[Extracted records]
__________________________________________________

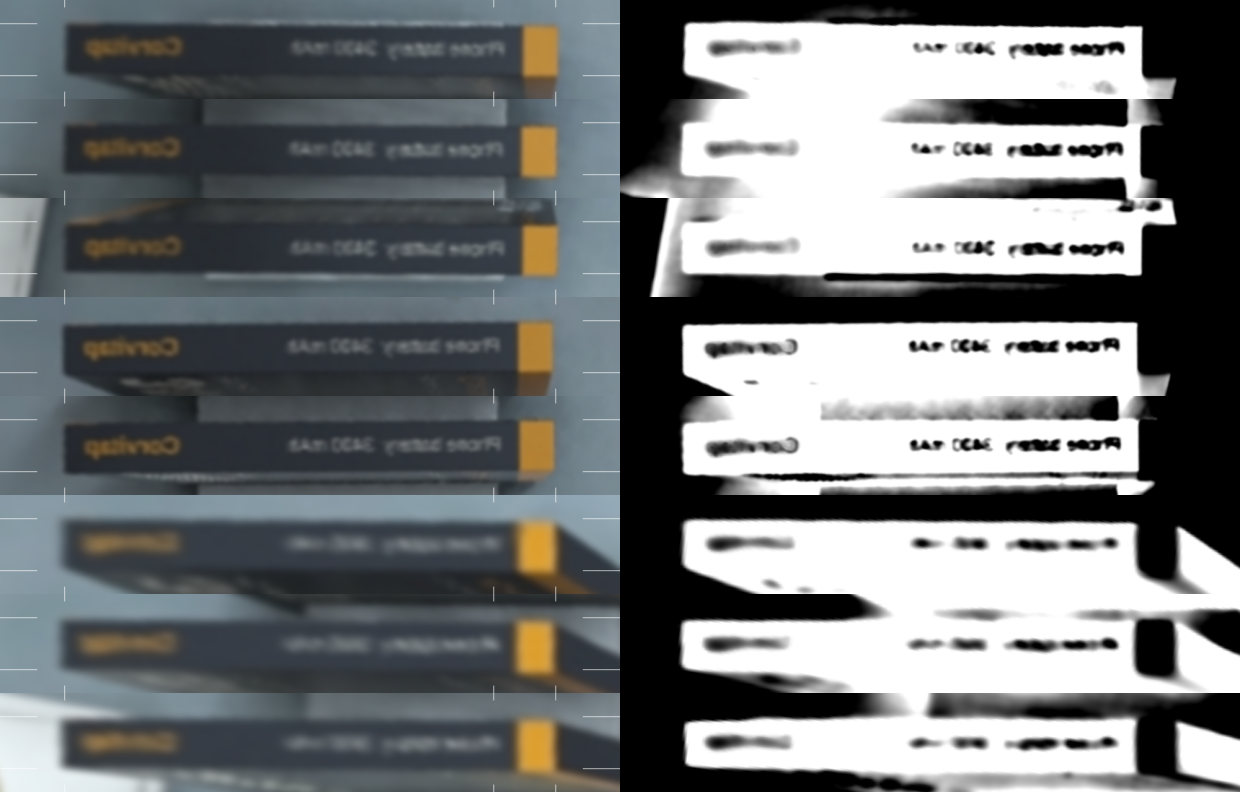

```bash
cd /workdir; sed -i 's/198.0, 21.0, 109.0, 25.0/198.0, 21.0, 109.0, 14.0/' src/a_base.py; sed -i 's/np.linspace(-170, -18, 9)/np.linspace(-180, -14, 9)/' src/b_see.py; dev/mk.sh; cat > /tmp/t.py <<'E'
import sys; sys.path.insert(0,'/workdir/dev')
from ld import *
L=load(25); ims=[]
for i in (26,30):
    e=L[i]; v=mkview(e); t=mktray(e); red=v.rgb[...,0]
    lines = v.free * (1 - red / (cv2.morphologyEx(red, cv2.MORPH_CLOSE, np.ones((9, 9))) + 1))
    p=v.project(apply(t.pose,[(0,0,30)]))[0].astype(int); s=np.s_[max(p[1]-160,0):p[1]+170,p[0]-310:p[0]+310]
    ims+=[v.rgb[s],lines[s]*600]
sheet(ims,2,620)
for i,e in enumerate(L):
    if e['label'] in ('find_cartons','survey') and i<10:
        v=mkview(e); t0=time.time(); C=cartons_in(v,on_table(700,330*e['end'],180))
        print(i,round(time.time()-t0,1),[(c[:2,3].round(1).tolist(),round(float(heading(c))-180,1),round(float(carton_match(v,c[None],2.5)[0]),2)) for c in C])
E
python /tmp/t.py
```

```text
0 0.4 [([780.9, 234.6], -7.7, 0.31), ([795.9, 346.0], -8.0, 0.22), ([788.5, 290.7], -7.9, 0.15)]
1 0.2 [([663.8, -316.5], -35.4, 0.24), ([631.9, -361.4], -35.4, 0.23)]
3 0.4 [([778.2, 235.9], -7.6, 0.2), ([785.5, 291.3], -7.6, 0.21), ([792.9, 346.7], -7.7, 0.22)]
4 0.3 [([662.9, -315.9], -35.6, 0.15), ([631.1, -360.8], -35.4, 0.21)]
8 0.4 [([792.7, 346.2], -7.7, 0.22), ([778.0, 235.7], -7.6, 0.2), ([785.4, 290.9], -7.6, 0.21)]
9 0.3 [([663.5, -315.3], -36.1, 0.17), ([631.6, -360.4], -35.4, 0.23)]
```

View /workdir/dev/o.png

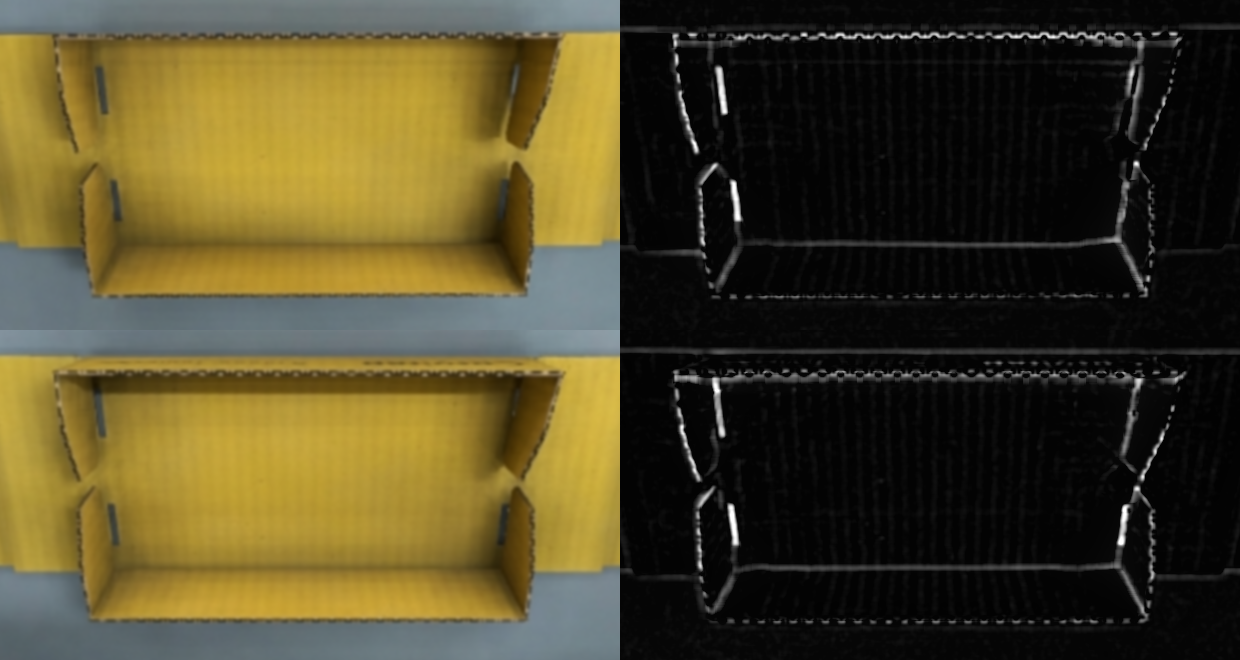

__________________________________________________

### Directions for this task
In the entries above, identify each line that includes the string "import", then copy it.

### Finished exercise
import sys; sys.path.insert(0,'/workdir/dev')
from ld import *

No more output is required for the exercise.